Additional directions include privacy enhancement and cryptographic optimization. Differential privacy mechanisms could be strengthened through adaptive budget allocation and tighter composition bounds. Quantum-resistant operations could be optimized for specific processor architectures through assembly-level optimization and hardware acceleration.
Field deployment validation remains necessary to evaluate performance under real-world operational constraints. The framework provides a foundation for secure edge computing while identifying directions for continued research.
7. Conclusions
This paper presents ZT-IoTrust, a zero-trust framework that advances secure edge computing through its integration of trust-aware federated learning and quantum-resistant security mechanisms. Extensive experimental evaluation on the CICIDS2017 and KDD Cup 1999 datasets demonstrates the framework’s effectiveness in securing edge computing environments against network-layer attack patterns.
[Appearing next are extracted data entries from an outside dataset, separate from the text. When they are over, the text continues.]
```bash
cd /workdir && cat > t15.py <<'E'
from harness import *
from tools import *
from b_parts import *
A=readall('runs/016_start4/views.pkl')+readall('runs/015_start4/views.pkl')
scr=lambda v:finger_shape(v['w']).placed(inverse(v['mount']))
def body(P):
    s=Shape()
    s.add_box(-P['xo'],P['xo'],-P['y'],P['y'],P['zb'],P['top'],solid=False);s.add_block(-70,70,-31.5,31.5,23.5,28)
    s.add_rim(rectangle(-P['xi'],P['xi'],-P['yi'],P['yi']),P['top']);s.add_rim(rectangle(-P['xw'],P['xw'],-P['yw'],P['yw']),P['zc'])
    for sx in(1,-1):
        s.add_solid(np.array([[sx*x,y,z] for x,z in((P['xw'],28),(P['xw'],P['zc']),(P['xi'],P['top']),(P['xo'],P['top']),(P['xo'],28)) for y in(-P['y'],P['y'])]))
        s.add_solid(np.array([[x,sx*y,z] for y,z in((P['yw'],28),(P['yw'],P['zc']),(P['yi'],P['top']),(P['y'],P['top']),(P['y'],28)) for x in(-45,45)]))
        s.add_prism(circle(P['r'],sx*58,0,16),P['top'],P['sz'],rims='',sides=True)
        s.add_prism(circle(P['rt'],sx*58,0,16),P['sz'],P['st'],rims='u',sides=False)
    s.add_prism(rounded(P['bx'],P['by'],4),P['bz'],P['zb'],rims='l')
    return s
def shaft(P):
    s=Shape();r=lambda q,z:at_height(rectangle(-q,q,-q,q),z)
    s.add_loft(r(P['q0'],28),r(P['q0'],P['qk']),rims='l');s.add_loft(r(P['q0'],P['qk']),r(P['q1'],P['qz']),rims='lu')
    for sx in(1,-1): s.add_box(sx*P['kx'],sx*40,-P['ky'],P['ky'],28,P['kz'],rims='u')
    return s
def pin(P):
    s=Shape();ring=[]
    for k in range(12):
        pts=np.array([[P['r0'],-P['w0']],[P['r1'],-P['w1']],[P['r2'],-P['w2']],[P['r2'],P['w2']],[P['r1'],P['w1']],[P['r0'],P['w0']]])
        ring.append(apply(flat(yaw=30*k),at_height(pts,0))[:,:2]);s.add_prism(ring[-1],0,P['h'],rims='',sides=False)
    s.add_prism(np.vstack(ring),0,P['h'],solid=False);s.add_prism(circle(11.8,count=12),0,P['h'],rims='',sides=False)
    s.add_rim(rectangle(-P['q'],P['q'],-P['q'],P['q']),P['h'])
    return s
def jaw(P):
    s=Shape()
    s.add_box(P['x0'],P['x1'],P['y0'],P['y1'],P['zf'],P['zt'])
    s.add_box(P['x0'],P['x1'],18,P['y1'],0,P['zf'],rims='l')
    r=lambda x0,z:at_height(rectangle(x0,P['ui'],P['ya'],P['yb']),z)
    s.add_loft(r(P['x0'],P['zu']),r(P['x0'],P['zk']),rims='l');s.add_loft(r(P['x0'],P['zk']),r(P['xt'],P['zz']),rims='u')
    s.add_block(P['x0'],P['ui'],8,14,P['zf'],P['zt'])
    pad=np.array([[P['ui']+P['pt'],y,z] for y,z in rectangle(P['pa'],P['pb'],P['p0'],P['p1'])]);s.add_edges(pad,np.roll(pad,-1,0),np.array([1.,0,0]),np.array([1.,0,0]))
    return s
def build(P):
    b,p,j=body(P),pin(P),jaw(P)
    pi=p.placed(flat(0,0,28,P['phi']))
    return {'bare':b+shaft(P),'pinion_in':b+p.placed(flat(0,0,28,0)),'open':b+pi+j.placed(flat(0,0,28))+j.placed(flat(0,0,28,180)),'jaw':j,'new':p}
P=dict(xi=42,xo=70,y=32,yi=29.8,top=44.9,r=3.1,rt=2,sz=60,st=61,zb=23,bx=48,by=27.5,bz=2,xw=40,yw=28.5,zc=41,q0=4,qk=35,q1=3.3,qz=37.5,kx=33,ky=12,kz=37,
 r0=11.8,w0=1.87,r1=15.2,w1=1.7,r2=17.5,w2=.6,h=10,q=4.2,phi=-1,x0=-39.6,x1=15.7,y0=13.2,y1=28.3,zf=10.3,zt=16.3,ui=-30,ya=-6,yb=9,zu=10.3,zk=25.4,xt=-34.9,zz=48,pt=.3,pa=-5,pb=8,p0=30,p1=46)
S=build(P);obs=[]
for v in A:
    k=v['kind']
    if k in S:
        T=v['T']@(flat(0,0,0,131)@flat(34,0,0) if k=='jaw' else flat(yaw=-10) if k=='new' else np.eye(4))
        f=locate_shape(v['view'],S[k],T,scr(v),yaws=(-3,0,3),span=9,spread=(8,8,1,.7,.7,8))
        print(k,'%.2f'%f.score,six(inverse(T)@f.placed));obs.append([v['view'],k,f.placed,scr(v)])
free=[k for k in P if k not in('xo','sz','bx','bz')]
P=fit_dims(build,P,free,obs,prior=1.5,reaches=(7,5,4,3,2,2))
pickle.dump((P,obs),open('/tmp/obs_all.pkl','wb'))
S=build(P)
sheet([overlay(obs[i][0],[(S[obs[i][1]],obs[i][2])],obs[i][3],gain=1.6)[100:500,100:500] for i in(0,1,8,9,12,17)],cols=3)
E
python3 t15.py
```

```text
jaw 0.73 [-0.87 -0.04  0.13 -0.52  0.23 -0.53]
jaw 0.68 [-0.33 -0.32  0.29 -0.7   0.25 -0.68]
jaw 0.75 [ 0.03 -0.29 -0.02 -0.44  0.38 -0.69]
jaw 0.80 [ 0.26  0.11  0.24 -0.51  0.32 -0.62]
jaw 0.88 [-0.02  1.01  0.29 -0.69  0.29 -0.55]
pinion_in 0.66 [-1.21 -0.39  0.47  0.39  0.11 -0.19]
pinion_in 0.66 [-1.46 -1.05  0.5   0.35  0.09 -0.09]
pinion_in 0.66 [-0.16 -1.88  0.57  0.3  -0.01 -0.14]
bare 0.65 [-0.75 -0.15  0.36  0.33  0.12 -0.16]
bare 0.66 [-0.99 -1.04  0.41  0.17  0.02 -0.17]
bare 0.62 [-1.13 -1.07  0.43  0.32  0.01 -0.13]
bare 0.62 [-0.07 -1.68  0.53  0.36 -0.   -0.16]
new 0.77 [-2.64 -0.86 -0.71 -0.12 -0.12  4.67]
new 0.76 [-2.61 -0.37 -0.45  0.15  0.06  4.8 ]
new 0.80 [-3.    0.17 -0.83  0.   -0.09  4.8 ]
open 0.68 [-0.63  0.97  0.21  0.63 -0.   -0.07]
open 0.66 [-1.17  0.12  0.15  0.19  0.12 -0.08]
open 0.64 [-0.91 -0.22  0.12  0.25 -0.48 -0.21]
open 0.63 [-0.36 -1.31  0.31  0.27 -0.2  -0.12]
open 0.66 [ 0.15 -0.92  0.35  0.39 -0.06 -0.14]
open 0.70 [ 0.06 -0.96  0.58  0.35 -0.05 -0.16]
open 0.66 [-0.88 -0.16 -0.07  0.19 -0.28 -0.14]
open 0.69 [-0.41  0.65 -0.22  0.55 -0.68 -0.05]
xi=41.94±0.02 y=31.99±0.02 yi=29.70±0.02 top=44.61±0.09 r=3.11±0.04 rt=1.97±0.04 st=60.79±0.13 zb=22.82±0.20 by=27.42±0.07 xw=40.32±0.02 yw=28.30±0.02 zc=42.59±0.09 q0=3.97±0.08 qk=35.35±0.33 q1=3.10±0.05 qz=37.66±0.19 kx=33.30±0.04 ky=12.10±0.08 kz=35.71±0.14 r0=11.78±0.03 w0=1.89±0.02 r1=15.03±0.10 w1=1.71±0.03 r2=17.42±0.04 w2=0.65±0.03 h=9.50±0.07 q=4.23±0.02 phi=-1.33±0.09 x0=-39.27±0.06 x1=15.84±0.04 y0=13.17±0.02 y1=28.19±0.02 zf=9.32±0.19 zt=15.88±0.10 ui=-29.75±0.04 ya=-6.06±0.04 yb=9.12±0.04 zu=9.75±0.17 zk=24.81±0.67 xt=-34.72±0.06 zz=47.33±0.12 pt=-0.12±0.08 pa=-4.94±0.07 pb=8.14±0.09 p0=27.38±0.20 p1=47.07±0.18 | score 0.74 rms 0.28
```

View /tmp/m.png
The framework integrates three key components: quantum-resistant lattice-based cryptography for long-term security, trust-aware federated learning for distributed model training, and dynamic access control for adaptive security management. The implementation addresses the challenges of balancing security requirements with system performance in resource-constrained environments while maintaining privacy guarantees and operational efficiency.
The experimental evaluation confirms that the architectural design and theoretical foundations translate into practical improvements. The framework’s performance across attack detection (92.5%), privacy preservation (0.5% leakage), system scalability (1250 requests per second at 20 nodes), and resource efficiency demonstrates its viability as a solution for secure edge computing environments. Strong detection rates across diverse attack categories, including botnet activity (94.2%) and insider threats (91.3%), validate the approach to implementing zero-trust principles with federated learning and quantum-resistant mechanisms.
As edge computing evolves and new security challenges emerge, the methodologies and architectural principles established in ZT-IoTrust provide a foundation for future secure edge computing systems. The work addresses current security challenges while establishing a framework that can adapt to emerging threats and maintain robust performance characteristics.